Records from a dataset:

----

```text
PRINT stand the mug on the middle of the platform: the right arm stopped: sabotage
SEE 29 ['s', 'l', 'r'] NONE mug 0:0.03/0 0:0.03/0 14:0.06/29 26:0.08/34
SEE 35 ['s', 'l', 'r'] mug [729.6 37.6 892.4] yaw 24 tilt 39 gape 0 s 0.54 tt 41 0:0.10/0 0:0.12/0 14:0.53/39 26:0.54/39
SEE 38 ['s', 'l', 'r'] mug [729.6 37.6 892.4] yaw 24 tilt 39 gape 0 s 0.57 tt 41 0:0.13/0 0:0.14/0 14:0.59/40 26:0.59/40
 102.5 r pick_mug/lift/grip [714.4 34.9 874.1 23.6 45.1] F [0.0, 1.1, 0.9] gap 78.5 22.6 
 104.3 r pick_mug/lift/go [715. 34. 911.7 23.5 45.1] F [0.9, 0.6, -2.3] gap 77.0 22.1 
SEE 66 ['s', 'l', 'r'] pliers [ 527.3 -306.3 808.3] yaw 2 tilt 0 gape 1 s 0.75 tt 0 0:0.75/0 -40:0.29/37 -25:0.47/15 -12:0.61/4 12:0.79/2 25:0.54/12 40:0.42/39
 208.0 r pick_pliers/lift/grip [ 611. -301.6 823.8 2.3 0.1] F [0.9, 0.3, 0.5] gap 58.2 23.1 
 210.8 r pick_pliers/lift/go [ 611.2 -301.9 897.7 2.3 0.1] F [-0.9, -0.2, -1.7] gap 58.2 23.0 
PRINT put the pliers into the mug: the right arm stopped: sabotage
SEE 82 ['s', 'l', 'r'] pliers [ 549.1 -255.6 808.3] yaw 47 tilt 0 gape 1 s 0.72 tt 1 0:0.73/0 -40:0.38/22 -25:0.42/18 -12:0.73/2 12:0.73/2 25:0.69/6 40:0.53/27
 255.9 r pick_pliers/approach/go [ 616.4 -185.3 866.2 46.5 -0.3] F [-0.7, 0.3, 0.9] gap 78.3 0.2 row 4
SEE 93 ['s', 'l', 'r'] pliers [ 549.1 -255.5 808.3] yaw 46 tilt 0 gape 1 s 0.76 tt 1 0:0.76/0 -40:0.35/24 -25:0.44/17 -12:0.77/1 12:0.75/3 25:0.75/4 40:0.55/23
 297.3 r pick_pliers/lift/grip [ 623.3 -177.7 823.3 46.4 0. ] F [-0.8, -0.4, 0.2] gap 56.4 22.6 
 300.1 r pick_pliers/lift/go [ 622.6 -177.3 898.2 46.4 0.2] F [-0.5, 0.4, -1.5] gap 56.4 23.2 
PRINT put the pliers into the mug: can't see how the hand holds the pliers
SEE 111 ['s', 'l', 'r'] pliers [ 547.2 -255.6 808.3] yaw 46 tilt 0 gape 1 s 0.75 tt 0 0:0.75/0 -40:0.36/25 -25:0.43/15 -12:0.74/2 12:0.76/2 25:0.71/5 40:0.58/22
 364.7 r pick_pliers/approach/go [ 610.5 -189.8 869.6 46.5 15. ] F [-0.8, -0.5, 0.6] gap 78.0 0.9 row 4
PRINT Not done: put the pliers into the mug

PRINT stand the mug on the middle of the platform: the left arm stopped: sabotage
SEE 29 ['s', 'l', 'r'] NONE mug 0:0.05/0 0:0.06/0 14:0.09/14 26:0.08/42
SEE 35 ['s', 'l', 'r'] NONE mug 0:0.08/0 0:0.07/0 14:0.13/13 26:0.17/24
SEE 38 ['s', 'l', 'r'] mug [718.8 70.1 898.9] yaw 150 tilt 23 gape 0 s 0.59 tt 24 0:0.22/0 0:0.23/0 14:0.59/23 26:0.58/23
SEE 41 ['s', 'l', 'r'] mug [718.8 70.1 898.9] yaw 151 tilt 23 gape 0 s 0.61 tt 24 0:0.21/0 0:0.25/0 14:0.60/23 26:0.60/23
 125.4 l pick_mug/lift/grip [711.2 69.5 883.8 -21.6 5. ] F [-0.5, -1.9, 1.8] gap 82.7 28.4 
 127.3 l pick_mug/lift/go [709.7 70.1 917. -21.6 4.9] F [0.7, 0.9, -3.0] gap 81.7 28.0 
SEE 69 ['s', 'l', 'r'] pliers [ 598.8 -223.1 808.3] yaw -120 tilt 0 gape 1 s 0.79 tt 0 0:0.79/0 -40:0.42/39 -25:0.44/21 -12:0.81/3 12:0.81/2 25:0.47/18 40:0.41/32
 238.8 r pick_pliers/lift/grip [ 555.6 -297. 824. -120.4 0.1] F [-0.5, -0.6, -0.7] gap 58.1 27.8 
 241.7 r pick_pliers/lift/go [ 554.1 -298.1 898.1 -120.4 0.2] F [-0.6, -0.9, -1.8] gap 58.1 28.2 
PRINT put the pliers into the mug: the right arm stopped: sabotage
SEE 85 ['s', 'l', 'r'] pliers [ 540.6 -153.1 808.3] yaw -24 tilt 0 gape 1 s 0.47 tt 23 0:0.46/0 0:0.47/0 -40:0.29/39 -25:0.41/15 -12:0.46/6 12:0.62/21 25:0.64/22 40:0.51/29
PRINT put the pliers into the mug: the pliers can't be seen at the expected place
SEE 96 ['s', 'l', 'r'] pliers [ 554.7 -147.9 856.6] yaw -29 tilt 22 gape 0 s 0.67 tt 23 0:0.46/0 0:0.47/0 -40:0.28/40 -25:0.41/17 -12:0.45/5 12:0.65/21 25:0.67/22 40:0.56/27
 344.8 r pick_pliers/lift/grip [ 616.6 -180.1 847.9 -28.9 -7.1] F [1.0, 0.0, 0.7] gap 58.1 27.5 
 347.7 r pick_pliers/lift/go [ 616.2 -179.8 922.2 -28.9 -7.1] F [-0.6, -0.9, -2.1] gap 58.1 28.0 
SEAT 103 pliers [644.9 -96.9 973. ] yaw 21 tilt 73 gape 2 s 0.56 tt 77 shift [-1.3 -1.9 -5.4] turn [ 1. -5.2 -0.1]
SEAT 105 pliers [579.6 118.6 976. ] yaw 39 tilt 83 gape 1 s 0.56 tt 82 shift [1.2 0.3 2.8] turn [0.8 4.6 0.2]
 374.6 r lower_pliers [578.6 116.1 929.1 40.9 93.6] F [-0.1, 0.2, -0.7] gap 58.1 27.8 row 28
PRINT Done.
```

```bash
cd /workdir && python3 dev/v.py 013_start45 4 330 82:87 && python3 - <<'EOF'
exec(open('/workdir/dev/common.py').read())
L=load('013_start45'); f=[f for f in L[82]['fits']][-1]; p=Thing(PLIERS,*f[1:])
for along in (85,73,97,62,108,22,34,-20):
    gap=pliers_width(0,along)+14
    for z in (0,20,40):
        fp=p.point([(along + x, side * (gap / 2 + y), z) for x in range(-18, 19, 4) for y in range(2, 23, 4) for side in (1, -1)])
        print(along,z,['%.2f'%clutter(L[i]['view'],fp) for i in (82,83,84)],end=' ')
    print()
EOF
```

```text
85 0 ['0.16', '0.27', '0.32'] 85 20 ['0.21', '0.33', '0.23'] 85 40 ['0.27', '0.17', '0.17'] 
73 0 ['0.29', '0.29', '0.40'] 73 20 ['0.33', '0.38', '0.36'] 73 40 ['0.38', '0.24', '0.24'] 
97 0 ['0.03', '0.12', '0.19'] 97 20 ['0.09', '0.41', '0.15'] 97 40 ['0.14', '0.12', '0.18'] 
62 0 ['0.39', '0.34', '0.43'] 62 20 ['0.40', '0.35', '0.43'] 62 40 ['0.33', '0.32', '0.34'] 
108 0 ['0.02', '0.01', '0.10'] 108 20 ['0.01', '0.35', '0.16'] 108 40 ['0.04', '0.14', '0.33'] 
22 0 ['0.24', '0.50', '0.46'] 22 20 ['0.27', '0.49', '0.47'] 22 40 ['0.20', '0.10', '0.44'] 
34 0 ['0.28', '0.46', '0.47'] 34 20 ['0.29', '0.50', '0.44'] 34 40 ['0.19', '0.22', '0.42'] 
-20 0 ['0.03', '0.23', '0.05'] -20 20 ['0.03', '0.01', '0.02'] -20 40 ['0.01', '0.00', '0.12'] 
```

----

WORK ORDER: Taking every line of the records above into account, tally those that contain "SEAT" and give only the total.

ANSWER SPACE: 2